Eckhart as the Missing Link Rewrites the Genealogy of Depth Psychology’s Religious Function
Herrmann’s most daring claim is that Meister Eckhart “anticipated both James and Jung” by seven hundred years, and that Eckhart constitutes “the missing link” between the two thinkers. This is not hagiography. It is a precise genealogical argument: Eckhart’s insistence on a relativistic, interior, experiential God-image — what Jung called in Psychological Types “a purely psychological and relativistic conception of God” — is the shared deep structure linking James’s radical empiricism of religious experience to Jung’s concept of the Self. Eckhart’s heretical move was to locate divinity within the soul’s own ground, refusing to “fetch God from without.” James secularized and empiricized this move in The Varieties of Religious Experience. Jung psychologized it into the ego-Self axis. Herrmann traces how Jung discovered Eckhart in adolescence, rediscovered the same attitude in James at Clark, and then fused both with the Upanishadic Brahman to produce the Self as a psychological concept. This genealogy has consequences beyond intellectual history.
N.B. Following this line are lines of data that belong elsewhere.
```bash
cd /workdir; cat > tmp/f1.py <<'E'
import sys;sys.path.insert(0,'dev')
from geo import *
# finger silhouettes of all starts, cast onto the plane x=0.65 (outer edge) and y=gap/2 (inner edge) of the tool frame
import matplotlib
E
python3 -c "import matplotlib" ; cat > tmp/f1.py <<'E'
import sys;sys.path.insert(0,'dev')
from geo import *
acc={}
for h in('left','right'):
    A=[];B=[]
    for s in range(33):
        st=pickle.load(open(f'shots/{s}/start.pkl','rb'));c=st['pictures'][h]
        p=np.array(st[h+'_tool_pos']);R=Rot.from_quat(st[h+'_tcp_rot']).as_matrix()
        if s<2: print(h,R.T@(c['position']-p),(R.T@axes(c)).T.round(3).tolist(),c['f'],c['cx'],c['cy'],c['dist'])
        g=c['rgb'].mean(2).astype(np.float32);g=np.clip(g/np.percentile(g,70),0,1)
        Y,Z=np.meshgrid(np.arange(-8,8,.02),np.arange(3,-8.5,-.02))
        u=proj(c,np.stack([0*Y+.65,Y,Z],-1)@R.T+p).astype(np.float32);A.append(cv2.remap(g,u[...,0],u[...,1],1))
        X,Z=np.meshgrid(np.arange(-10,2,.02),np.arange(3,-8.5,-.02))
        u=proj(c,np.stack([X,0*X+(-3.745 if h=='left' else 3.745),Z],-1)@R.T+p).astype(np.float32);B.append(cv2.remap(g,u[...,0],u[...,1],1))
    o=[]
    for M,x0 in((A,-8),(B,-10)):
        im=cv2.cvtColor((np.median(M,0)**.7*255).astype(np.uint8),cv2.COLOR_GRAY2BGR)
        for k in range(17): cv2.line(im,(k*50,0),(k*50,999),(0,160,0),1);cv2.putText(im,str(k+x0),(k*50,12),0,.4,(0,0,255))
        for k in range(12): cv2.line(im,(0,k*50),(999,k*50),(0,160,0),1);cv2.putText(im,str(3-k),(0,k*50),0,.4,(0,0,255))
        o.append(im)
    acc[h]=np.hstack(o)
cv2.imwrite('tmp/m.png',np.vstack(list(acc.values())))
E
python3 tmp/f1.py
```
As Tarnas argues, depth psychology uniquely positioned itself at “the precise intersection of the two great polarities of the modern sensibility, the Enlightenment and Romanticism.” Herrmann shows that this intersection was not accidental but was prepared by a specific lineage of thinkers who insisted that the God-image is both psychologically real and irreducibly subjective — a lineage running from Eckhart through James to Jung. Peterson extends this lineage further, arguing that Bill Wilson’s Twelve Steps operationalized the same relativistic God-image (“Our own conception, however inadequate, was enough to make the approach”), making AA an unwitting inheritor of Eckhart’s heresy.
Why This Book Matters Now
For anyone working within depth psychology today, Herrmann’s book solves a specific problem that has plagued the field: the tendency to treat Jung’s religious psychology as either a personal idiosyncrasy or a wholesale borrowing from Eastern thought. Doorways to the Self demonstrates that it is neither. It is the product of a precise intellectual genealogy with identifiable sources, transmission events, and developmental stages. No other book in the literature maps the James-Jung connection with this degree of specificity while simultaneously anchoring it in the longer arc from Eckhart to the Upanishads. For clinicians, the implication is immediate: the Self is not a metaphysical postulate to be believed in but a convergence pattern to be recognized — in the consulting room, in dreams, and in the relativistic attitude toward the God-image that makes genuine psychological transformation possible.